The Problem Called Guilt

Guilt is a common problem among women. Not because we’ve murdered anyone, held up a bank or blamed a fart on the dog. Guilt is an underlying emotion that we feel at all times. Even if we don’t quite realise it.

  • We feel guilty if we eat one too many biscuits because we might gain some weight and the magazines say we must be trim.
  • We feel guilty because we want to be thinner even though the magazines say we should embrace all body types.
  • We feel guilty for cancelling on our friends because our lives should be like the movies.
  • We feel guilty for being annoyed with our friends who have cancelled because we’ve also done it from time to time.
  • We feel guilty for spending a lot of money on a haircut or a dress or trainers, as if we’re not allowed to treat ourselves with our own money.
  • We feel guilty if the man insists on paying for the date when we know we aren’t going to sleep with him that night, as if the cost of sex is a nice meal.
  • We feel guilty for not sleeping or kissing on the first few dates because we know that’s some people were expecting.
  • We feel guilty if we did have sex on the first date even though women can be as promiscuous as they want too.

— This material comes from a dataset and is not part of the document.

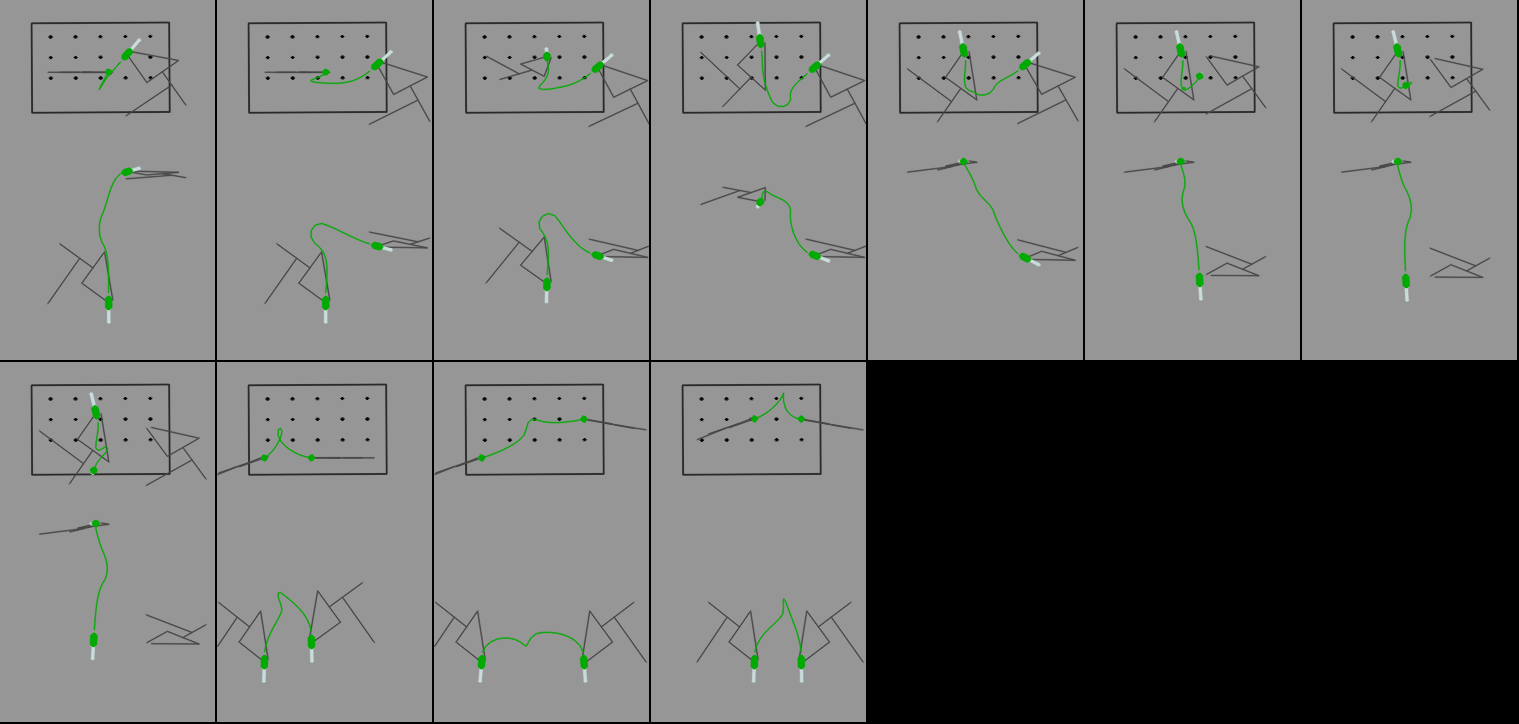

Society be damned.
  • We feel guilty because we totally judged that woman who walked past for wearing *that* outfit but we know we shouldn’t have assumed she was a slut.
  • We feel guilty for using the word slut. That word society uses to belittle a woman who expresses her sexuality.
  • We feel guilty for expressing our own sexuality and we wonder if we’re doing it in an appropriate way.
  • We feel guilty for the times we feel in competition with other women at work when we’re constantly reminded to have our sisters’ back.
  • We feel guilty for the small voice in our head that rationalises this thought with ‘well if women and men want to be treated equally I’ll treat her like competition like I would any man’.
  • We feel guilty in case we’re actually discriminating against men. And we feel guilty about sometimes feeling like that’s deserved.
  • We feel guilty that we’re not doing more to progress the rights of women all over the world as we’re just focused on our own problems.
  • We feel guilty when we let things slide because it’s easier. And we panic that our feminist card might be taken away from us.
  • We feel guilty in case we’re making too much trouble and making a big deal out of nothing. Even though we know women’s rights are not nothing.

 

The problem with this ‘guilt’ is that it is external. None of these thoughts are our own. They are the product of conditioning. Society, through its publications and hearsay, has conditioned us to feel bad about every little decision we make because we can’t match the idealistic image of women.

Well, to that I say “fuck it”. Never in a million lifetimes will one woman encapsulate all that it is to be Society’s Perfect Woman. No one can become this caricature of woman. No can be the perfect feminist, the perfect female. There will be days when we judge other women, when we screw with our own moral compass, when we wear last night’s make up to work. We will always be flawed. But to be flawed is not to be deserving of guilt. We can be flawed, guilt-free and strive for our own perfection. Screw society.

There will be many days when we will perfect in our own ways, in our own worlds and to our loved ones, and that is enough.